– А ты совершенно откровенен.
– Но ты понимаешь, о чем я говорю, правда? А то понимают-то не все.
– Это правда.
– Я имею в виду, что ты тоже бывала там.
В этот момент открывается дверь, и в ней показывается голова горничной-филиппинки.
– Ой, извините, – тут же исчезает.
– Через час, хорошо? – Как-то слишком громко восклицает Себастьян. – Приходите убирать номер через час!
Потом с улыбкой поворачивается к Кирби:
– О чем я говорил?
– Джулия. Политика. Праведный гнев.
– Ну да. А что мне оставалось делать? Ложиться и умереть? Ведь даже Джулия хотела бы, чтобы я развивался, строил будущее. И вот результат: посмотрите на меня. Джулия могла бы мной гордиться, согласна?
– Да, конечно, – вздыхает Кирби. Может, смерть придает силы тому, кто остается жить? Превращает тебя в эгоистичного обывателя, даже если внутри ты остаешься ранимым и одиноким.
– Значит, ты ходишь и разговариваешь с семьями погибших?
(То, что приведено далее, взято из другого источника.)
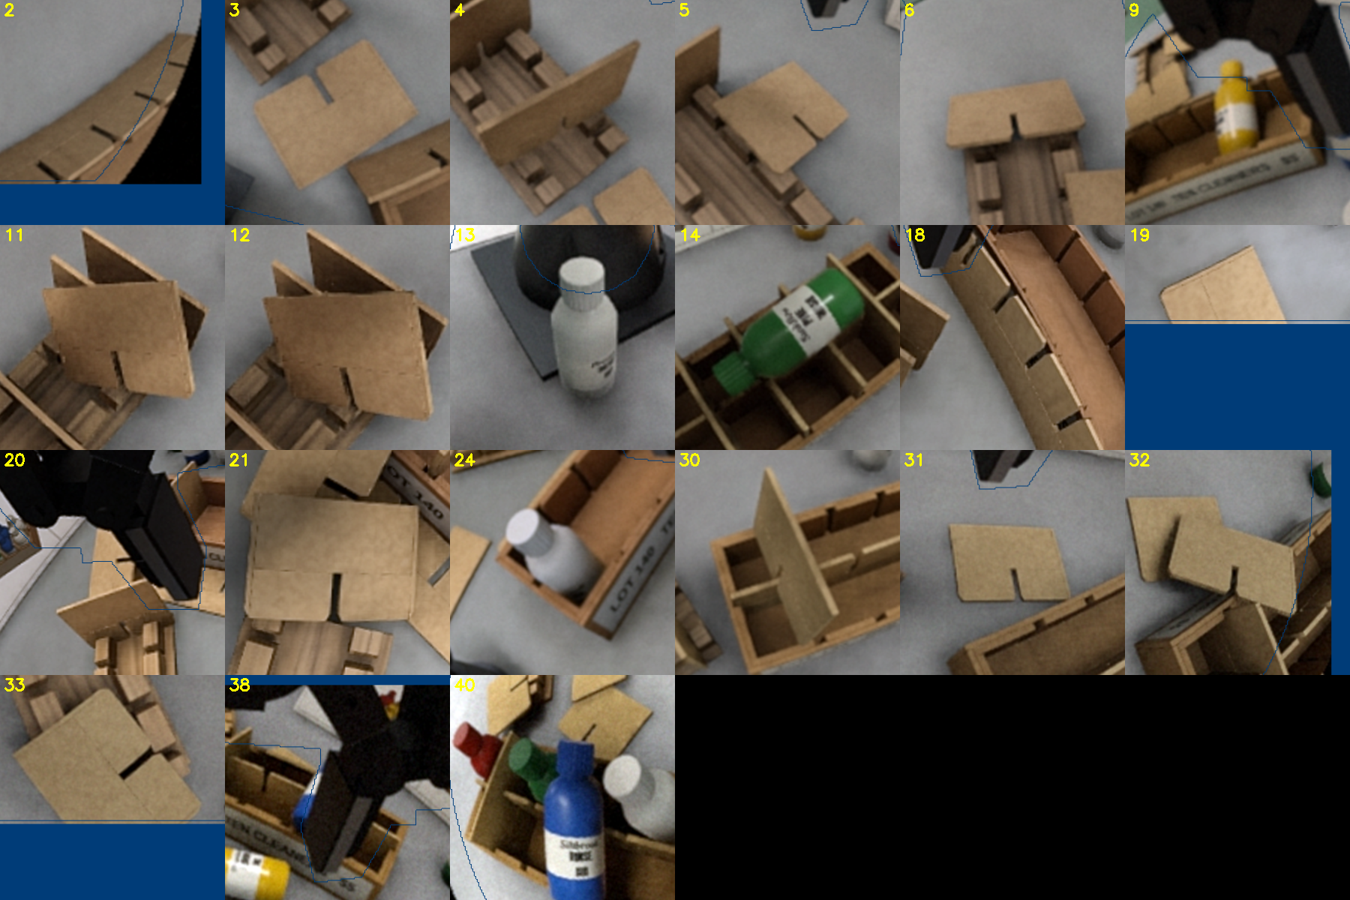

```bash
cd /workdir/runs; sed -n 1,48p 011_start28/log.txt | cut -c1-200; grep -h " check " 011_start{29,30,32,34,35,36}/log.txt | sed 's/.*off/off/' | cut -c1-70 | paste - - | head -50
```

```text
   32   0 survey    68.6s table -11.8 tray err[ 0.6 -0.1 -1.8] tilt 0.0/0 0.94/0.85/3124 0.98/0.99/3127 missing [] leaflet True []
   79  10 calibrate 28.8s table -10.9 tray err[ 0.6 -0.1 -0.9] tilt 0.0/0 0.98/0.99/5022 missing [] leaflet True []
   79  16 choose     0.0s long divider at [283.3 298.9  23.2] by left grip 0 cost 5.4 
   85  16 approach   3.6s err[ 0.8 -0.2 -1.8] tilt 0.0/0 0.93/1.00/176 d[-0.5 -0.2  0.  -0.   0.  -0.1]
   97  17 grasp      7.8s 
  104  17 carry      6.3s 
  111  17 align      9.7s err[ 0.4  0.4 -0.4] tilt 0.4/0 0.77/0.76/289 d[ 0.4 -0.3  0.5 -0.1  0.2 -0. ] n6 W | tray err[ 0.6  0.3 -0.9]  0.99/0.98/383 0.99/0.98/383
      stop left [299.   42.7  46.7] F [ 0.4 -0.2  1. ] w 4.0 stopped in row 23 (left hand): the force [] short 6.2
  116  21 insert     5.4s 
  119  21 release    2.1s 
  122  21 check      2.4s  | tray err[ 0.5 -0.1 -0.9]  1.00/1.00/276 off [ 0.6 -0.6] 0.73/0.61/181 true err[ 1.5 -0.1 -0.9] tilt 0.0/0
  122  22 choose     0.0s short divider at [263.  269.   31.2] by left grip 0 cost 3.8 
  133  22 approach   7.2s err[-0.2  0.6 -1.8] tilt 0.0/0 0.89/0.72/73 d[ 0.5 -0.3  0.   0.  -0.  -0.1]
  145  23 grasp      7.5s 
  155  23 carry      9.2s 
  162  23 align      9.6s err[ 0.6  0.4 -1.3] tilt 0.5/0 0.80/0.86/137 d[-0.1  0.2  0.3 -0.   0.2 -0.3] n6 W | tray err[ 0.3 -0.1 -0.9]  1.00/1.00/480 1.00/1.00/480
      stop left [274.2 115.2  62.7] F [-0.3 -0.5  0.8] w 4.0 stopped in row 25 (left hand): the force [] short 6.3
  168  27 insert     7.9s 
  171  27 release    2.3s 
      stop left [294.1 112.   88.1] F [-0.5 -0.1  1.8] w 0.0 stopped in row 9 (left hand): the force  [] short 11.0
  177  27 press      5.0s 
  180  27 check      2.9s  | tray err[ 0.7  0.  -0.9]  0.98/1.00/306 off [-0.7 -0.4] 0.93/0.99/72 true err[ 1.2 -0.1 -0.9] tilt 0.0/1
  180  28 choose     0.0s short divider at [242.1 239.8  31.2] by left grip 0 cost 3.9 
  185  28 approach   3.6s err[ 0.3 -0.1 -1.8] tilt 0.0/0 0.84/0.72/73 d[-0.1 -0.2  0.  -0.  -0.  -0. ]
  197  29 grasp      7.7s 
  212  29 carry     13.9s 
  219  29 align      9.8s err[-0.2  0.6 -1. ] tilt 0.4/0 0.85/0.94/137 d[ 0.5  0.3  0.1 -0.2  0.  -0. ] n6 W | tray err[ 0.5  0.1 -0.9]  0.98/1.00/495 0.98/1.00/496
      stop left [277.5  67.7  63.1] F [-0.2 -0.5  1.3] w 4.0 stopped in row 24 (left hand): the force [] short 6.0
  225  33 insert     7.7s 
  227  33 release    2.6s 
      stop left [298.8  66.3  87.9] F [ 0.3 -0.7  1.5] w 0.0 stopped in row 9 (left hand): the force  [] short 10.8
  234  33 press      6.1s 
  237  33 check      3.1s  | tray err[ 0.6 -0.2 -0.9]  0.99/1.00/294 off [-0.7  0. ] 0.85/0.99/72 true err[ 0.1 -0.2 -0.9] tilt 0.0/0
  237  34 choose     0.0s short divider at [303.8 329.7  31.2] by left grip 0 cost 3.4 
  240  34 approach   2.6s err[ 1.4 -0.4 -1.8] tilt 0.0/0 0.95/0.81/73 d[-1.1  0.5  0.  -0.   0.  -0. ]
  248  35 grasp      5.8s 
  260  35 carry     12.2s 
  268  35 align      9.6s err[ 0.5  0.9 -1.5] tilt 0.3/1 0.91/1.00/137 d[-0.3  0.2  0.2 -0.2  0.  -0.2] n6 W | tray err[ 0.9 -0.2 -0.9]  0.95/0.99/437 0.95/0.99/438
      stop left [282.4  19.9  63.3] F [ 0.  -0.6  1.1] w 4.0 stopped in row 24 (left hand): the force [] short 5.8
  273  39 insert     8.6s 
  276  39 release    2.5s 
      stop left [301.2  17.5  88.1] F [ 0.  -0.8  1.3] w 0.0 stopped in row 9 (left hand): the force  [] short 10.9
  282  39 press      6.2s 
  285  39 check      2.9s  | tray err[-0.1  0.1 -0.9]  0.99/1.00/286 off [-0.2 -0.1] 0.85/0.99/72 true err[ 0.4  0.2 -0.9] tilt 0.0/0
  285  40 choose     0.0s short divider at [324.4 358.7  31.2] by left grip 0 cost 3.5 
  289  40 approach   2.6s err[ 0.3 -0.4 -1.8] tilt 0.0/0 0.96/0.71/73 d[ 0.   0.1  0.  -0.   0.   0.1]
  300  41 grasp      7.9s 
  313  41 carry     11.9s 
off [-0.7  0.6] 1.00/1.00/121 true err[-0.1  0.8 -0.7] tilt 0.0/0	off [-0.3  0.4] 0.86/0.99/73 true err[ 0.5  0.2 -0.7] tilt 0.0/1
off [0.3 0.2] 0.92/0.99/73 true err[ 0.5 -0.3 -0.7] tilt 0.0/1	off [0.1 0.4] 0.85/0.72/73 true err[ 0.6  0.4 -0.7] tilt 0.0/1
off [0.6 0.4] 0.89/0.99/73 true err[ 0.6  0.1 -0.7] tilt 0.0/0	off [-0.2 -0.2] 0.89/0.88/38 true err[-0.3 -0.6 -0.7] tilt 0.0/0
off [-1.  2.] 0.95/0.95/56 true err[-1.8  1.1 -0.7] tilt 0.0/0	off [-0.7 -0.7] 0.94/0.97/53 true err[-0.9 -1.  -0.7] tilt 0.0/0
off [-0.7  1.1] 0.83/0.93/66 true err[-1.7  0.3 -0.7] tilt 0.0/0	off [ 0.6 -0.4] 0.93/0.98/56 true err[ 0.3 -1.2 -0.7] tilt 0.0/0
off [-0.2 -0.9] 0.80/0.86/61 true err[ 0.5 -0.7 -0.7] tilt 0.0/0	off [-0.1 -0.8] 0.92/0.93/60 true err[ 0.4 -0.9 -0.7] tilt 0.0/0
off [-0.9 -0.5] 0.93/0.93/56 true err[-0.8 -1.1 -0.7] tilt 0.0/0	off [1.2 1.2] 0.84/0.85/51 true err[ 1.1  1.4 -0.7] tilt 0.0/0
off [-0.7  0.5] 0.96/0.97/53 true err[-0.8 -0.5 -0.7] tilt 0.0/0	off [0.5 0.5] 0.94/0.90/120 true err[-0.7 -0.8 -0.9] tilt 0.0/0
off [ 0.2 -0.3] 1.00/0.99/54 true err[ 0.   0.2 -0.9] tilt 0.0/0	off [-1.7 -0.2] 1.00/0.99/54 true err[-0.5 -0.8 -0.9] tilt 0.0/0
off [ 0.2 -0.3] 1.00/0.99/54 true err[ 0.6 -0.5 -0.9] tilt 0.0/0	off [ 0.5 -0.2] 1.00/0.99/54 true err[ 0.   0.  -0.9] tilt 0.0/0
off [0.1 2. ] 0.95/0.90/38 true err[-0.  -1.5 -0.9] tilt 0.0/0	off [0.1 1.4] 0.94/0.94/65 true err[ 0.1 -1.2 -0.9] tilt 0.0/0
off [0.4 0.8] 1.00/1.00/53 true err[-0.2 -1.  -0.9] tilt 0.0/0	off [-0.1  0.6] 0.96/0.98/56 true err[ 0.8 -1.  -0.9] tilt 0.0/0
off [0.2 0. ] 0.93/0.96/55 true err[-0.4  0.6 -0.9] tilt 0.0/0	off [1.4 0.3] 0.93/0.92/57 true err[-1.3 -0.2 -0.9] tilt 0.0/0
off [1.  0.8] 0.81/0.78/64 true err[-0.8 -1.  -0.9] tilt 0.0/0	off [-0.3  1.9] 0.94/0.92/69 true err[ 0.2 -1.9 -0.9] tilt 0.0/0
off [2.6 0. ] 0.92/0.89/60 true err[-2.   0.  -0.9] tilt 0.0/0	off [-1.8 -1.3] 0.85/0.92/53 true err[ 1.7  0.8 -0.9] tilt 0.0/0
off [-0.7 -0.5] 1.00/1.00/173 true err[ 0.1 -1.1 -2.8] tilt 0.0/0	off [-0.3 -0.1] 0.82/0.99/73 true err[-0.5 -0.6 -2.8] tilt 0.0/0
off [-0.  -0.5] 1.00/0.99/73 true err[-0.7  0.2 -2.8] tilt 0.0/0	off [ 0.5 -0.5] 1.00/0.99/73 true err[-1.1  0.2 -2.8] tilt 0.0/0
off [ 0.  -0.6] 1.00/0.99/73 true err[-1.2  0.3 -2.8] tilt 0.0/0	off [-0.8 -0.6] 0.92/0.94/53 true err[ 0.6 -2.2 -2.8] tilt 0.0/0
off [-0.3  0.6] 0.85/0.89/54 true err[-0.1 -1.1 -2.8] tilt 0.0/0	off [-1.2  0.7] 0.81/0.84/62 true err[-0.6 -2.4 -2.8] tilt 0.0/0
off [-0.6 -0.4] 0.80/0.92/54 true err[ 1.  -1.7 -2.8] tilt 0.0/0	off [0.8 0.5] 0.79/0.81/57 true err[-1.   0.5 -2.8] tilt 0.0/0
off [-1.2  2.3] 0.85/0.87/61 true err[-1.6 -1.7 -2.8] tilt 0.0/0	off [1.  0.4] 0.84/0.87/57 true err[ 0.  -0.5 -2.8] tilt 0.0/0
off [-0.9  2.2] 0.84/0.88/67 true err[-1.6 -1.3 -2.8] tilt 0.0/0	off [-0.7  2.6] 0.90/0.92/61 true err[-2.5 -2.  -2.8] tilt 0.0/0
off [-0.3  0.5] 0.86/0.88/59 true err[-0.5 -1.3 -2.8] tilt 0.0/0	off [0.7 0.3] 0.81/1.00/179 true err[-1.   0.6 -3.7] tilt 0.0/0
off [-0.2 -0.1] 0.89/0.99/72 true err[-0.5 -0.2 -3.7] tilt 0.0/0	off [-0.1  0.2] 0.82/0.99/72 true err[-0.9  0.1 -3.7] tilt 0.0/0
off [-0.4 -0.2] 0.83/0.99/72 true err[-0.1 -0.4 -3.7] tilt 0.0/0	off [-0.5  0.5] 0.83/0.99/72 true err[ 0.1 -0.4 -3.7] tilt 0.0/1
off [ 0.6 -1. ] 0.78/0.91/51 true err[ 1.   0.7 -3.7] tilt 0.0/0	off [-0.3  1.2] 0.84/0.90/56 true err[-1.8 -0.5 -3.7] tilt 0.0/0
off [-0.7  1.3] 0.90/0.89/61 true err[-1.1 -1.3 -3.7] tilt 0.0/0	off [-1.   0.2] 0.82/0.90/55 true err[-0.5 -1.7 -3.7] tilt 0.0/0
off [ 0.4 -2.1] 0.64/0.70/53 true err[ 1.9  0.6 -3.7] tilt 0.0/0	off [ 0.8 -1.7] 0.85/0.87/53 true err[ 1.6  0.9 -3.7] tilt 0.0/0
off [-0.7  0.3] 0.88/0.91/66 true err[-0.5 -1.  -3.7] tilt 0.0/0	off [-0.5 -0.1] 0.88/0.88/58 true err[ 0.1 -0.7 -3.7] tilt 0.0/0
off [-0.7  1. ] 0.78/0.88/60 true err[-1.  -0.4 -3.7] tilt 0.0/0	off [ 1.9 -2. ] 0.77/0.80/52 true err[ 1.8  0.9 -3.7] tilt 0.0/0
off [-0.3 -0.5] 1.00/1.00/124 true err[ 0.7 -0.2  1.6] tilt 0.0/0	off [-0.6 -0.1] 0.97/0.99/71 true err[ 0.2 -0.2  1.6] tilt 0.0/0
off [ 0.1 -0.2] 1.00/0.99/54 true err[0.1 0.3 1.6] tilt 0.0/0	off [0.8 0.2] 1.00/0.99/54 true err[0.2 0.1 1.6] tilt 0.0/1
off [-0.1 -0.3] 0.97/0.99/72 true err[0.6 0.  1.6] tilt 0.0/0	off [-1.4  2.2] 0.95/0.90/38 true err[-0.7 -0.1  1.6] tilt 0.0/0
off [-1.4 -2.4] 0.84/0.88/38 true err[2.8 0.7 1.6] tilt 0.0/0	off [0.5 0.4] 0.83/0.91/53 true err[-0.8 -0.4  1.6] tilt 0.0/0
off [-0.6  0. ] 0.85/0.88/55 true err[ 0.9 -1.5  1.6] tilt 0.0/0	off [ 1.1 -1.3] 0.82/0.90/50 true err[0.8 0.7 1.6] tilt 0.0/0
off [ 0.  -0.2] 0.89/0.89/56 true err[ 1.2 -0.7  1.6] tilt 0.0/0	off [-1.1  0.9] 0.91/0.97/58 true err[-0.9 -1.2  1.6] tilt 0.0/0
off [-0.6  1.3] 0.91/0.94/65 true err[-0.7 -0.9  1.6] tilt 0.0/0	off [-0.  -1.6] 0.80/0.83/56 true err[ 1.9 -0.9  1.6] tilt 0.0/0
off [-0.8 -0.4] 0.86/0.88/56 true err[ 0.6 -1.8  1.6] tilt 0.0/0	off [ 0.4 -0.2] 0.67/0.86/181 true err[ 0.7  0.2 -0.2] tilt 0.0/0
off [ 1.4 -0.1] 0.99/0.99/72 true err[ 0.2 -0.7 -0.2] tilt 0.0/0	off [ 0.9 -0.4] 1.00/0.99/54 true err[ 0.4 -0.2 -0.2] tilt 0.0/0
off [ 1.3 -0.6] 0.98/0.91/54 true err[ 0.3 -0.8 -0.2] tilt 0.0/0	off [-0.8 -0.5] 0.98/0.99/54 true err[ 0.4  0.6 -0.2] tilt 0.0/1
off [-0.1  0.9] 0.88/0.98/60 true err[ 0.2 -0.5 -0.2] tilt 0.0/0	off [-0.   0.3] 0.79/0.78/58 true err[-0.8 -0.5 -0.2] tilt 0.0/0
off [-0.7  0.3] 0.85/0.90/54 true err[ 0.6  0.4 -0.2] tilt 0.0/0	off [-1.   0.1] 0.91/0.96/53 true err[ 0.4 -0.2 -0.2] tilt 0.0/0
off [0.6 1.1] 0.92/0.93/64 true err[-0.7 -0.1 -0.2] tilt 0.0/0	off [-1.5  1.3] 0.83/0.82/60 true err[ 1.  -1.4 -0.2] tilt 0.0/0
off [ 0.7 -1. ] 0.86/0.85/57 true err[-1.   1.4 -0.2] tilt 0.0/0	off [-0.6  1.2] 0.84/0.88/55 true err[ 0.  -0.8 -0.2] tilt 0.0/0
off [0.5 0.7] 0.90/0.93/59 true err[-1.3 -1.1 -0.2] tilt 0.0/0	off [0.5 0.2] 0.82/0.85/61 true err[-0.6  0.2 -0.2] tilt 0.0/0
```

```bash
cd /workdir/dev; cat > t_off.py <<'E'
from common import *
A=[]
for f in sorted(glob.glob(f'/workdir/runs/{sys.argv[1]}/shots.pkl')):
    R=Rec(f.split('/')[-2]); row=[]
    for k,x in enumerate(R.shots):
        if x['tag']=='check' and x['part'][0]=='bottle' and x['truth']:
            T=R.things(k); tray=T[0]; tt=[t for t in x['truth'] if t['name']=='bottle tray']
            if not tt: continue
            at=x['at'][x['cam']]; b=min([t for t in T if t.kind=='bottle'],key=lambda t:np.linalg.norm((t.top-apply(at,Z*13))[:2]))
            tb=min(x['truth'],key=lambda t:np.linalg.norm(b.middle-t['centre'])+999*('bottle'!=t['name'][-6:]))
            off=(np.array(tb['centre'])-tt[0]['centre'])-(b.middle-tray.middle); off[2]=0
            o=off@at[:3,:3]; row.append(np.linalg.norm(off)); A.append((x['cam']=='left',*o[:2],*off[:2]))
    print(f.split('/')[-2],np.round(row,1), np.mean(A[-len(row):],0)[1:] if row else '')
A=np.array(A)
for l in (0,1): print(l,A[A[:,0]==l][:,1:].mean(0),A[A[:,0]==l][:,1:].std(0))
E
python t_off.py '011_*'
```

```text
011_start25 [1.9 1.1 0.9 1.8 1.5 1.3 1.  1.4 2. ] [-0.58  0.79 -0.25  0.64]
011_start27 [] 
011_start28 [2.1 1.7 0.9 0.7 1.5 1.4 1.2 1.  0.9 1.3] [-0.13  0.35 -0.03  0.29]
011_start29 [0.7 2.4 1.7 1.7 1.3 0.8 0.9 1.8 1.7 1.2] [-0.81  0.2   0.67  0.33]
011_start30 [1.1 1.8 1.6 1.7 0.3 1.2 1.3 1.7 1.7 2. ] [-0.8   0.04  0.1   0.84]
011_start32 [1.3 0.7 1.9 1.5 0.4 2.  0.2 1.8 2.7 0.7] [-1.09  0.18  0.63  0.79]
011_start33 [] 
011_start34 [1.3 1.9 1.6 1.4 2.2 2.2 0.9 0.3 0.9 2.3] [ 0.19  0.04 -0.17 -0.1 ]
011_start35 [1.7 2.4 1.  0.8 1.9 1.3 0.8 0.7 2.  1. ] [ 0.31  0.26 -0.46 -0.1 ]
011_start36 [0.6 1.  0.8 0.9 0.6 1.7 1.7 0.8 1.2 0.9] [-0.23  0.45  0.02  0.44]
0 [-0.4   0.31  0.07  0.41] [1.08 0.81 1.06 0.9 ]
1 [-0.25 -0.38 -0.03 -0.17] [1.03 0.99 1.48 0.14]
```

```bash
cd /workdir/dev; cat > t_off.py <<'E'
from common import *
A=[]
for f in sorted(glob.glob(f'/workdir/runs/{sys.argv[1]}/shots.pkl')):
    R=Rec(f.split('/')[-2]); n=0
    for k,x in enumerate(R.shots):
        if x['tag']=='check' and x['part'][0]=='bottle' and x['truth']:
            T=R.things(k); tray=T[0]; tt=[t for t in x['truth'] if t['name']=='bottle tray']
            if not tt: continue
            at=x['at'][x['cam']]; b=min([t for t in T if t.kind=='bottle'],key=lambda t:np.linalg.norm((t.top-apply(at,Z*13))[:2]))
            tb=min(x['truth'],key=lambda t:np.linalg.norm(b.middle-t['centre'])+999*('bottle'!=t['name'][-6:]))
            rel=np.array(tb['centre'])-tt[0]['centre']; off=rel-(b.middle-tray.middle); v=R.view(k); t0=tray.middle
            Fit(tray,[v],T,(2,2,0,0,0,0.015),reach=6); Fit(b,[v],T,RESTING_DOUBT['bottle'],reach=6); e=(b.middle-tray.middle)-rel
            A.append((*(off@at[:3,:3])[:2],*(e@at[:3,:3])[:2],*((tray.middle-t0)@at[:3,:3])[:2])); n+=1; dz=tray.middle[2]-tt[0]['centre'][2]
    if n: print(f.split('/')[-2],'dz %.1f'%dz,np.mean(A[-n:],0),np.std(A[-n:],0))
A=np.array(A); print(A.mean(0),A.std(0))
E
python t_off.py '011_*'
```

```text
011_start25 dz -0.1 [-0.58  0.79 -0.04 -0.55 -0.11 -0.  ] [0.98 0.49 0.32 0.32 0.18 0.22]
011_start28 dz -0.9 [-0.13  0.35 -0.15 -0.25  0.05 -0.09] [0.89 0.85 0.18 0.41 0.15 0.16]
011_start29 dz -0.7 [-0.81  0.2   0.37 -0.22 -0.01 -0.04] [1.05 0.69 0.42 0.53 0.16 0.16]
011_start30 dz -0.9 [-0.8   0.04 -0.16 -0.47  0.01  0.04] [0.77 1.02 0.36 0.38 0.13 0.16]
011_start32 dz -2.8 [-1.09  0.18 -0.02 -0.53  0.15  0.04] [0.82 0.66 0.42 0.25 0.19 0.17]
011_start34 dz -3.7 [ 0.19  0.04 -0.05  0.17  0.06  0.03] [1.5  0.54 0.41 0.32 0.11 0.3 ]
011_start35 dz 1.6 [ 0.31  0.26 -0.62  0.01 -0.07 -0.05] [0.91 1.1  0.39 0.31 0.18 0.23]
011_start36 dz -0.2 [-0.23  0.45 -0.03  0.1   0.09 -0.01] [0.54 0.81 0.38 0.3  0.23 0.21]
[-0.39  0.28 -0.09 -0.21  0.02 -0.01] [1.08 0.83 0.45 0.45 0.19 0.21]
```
Наверное, это очень тягостно.
– Мне тягостнее от того, что убийца остался безнаказанным. Я понимаю, это было давно, но, может, в то время, при осмотре места преступления, что-нибудь показалось тебе странным?
– Ты издеваешься? Ее нашли только через два дня. Мне от одного этого плохо. Когда я думаю, что она лежала одна, в лесу…
Кирби злится – слова настолько избиты, что попахивают гнильцой. Он повторял их столько раз, что они совершенно утратили первоначальный смысл.
– Она умерла раньше, так что ей было все равно.
– Это жестоко.
– Зато правдиво. Именно поэтому говорят, что с этим нужно научиться
– Ладно, успокойся. Вот черт! Я думал, мы сможем понять друг друга.